6. Current vehicle registration
If you’re trading in a vehicle, you’ll want to bring your title and registration to speed the transaction along. The title proves you are the owner of the vehicle, and lists any lien holders.
You may also need to provide an odometer statement. Some states may also require a smog certificate or a damage disclosure. A dealership will usually provide these last forms to fill out if you don’t have them.
7. Proof of insurance
You will need to provide proof of insurance (usually in the form of a declarations page) before you can drive off the lot in your new car. And depending on the lender, you may need to carry certain coverage or deductibles. For instance, some lenders will allow $1,000 comprehensive and collision deductibles, while others set a maximum deductible of $500.
If you already have an auto insurance policy, your new car might be automatically covered by your existing policy for a certain amount of time, but this means the coverage you have on your current policy will extend to your new vehicle.

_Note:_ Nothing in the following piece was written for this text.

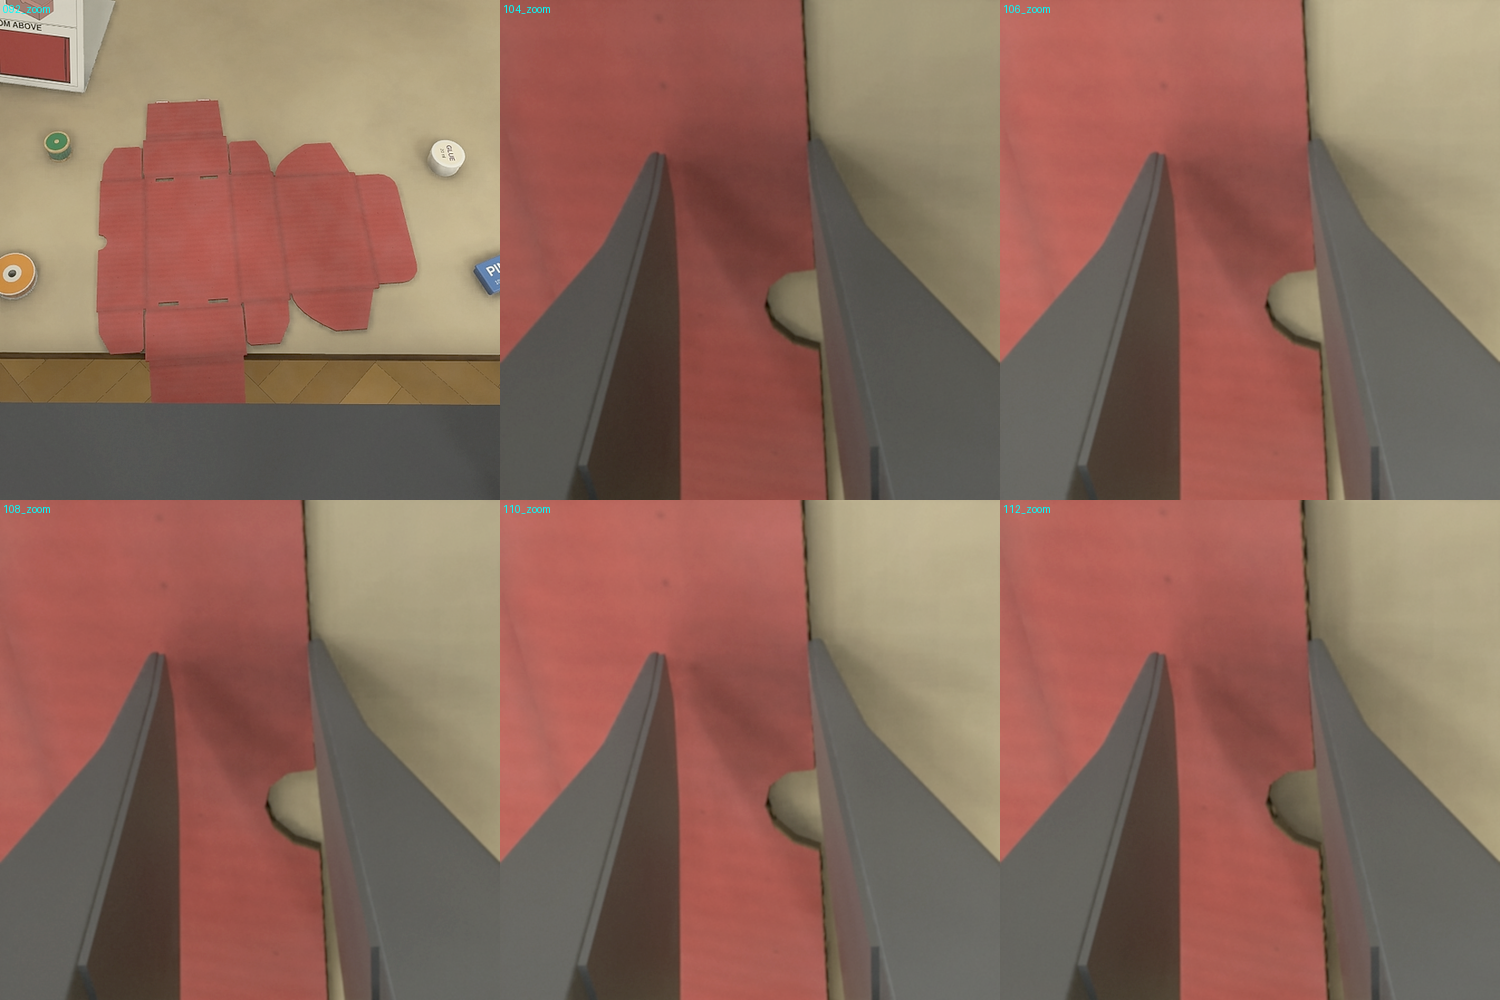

For instance, if you have liability-only coverage on your current policy, you’ll have liability-only coverage on your new vehicle.
While you’re crunching the numbers related to a new car, you should also consider how much it will cost to insure. It’s a good idea to compare auto insurance quotes before signing on the dotted line. Don’t settle on the first quote you receive, either. Getting multiple quotes can help you find the insurance company with the most competitive premium.
8. Down payment
It may go without saying, but make sure to bring your preferred method of payment when you’re ready to make a down payment on a car and apply for your loan. This may include:
- Cash
- Personal check
- Cashier’s check
- Credit card
- Debit card
- Preapproved car loan
- Personal loan
If you’re planning on using a credit or debit card, ask the dealer if they accept this form of down payment, if there’s a cap on how much you can charge and if there are extra fees involved. Also, check with your card issuer to see if there is a limit to the amount you can charge in a single transaction. The last thing you want is to find out at the dealer that you can only charge $2,000 a day when the total down payment is $5,000.